Justice Chandrachud said the Centre was supplying vaccines to States for those above 45, and for those below 45, the States have to make their own arrangements. “How do you justify this? Centre says it gets low pricing since it buys in bulk. If this is the rationale, then why do States have to pay a higher price. There needs to be one price for vaccines across the nation,” he said.

Mehta said the Centre had negotiated the price with vaccine makers and there is a uniform price for all States. “I would earnestly urge that you do not travel this path. The world is facing this crisis. The availability of vaccine manufacturers is few. I would wish, as a citizen and officer of the Court, that any indication that SC is examining even the price structure, it will hamper…” he said.

The bench said it was only looking at the rationale for the dual policy. “What is the rationale? If there is enough, then we will leave it. We will not hamper you in the negotiation.”

Justice Chandrachud said the court “will see that we don’t enter the area of policy”, but there are issues of the marginalised and those who can’t provide for themselves which will have to be looked into critically.

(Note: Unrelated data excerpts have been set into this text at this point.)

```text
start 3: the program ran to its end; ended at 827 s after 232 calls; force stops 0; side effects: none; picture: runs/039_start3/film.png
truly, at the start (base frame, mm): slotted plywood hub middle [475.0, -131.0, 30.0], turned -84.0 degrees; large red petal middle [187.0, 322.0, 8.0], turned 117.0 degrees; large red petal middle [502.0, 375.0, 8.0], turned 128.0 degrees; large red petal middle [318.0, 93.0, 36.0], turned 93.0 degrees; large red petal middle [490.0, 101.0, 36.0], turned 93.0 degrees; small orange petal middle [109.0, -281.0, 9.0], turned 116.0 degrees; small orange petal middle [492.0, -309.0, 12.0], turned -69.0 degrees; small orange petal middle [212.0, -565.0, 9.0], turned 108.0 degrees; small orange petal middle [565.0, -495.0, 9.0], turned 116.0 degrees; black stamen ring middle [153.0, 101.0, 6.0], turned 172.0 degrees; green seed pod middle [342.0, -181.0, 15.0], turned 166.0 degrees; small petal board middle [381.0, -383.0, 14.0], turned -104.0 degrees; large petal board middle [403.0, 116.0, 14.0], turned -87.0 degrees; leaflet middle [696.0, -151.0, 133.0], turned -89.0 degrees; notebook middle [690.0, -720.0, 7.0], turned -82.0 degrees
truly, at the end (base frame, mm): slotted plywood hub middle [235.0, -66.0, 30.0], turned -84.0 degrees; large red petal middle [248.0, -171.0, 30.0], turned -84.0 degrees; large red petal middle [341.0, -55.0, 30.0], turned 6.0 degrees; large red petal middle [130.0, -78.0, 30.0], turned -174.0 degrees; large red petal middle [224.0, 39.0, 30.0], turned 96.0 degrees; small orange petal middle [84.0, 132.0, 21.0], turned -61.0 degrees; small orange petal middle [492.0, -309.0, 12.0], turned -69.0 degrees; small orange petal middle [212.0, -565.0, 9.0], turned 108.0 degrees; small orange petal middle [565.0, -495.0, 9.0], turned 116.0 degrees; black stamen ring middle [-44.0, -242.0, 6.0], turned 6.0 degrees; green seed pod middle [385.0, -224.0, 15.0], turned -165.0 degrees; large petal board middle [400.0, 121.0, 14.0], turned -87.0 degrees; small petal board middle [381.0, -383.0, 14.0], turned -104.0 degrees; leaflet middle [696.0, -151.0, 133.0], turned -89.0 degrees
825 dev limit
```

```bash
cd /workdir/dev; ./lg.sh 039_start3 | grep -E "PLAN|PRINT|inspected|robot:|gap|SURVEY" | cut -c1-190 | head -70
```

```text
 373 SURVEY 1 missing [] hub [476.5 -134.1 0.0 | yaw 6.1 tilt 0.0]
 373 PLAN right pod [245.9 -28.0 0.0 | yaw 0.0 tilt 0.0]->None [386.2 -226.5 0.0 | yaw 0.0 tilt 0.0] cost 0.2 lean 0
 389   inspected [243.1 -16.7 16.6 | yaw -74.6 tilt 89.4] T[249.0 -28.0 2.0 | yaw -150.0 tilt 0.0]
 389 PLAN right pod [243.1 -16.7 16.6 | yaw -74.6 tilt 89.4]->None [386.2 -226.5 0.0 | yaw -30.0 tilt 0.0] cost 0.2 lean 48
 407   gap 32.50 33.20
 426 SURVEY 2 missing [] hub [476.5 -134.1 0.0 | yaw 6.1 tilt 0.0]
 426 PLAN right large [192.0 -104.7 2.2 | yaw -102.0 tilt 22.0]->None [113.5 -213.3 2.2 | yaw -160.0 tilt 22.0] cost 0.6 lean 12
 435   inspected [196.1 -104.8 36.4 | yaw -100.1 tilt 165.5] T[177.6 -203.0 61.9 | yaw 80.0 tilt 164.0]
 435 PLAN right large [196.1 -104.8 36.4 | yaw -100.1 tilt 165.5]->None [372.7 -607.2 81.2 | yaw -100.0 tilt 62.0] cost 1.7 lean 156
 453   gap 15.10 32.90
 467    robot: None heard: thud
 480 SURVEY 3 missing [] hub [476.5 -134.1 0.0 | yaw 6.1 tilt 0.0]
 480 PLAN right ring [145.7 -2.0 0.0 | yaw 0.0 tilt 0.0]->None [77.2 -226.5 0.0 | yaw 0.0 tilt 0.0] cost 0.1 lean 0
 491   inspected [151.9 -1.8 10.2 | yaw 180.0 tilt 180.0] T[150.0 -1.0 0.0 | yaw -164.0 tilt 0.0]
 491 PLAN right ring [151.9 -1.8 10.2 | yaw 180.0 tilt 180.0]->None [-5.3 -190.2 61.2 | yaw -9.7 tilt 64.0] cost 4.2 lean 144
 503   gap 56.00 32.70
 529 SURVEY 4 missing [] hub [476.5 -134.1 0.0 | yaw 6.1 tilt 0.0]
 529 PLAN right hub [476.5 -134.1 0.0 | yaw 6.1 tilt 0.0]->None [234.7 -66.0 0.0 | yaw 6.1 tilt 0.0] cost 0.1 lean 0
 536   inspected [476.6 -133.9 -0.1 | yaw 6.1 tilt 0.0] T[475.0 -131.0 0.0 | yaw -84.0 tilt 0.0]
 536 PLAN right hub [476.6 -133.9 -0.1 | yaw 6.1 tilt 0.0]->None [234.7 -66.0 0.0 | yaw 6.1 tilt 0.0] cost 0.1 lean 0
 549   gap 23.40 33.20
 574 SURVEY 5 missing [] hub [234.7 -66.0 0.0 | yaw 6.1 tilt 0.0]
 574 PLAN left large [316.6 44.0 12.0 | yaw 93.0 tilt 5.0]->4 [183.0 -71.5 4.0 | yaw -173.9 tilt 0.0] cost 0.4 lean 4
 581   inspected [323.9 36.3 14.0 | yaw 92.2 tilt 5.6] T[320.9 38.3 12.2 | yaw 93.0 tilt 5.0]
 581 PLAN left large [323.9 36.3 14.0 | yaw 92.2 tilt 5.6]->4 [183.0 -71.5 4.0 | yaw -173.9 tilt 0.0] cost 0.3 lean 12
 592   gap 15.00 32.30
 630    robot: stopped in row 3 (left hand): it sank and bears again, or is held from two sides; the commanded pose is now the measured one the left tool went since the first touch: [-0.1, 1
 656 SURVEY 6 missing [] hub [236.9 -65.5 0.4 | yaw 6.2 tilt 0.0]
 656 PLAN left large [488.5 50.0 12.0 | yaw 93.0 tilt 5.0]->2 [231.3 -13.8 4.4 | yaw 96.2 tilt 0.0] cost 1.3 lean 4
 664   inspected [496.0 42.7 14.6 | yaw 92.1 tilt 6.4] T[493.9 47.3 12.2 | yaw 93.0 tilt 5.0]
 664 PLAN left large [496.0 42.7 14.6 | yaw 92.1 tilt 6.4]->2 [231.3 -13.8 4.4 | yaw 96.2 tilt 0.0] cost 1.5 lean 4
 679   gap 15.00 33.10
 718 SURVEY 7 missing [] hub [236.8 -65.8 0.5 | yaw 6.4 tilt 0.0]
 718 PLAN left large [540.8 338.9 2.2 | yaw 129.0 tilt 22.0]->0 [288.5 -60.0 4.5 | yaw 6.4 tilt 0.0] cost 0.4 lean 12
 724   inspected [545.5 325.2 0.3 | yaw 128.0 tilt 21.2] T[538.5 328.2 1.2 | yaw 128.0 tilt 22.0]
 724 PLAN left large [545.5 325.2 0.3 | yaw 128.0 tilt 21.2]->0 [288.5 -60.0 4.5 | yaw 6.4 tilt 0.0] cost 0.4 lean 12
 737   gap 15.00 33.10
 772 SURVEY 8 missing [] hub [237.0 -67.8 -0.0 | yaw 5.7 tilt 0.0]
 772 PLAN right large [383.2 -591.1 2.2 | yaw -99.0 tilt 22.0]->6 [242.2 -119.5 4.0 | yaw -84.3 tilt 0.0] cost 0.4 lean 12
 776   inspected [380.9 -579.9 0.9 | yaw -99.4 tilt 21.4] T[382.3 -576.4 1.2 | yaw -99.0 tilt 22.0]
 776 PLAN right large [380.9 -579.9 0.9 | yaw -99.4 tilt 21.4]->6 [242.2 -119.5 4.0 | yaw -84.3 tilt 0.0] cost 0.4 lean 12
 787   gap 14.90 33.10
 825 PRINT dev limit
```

He said rich corporations like Bombay Municipal Corporation have funds which could be more than that of a State. “What about States such as Uttar Pradesh? Will you be negotiating or will they be left on their own?… How do you justify for States such as Goa and Uttarakhand who have to get them all on their own?” he asked.

The bench also wanted to know if any study was being carried out by any government for rural areas. “We have been told that children will be exposed in the third wave and that rural areas will be affected. We want to know the vaccination policy for that too,” Justice Bhat said.

The bench gave the Centre two weeks to file an additional affidavit addressing the concerns it had expressed.

Justice Chandrachud sought to underline that the purpose of the hearing is dialogic and “not to criticise or pull down anybody”.

“The purpose is to create dialogues so that voices of others can be heard,” he said, adding “the fact that the External Affairs Minister travelled to the USA and spoke to stakeholders shows how serious you are”. Mehta said Prime Minister Narendra Modi had also spoken to heads of nations.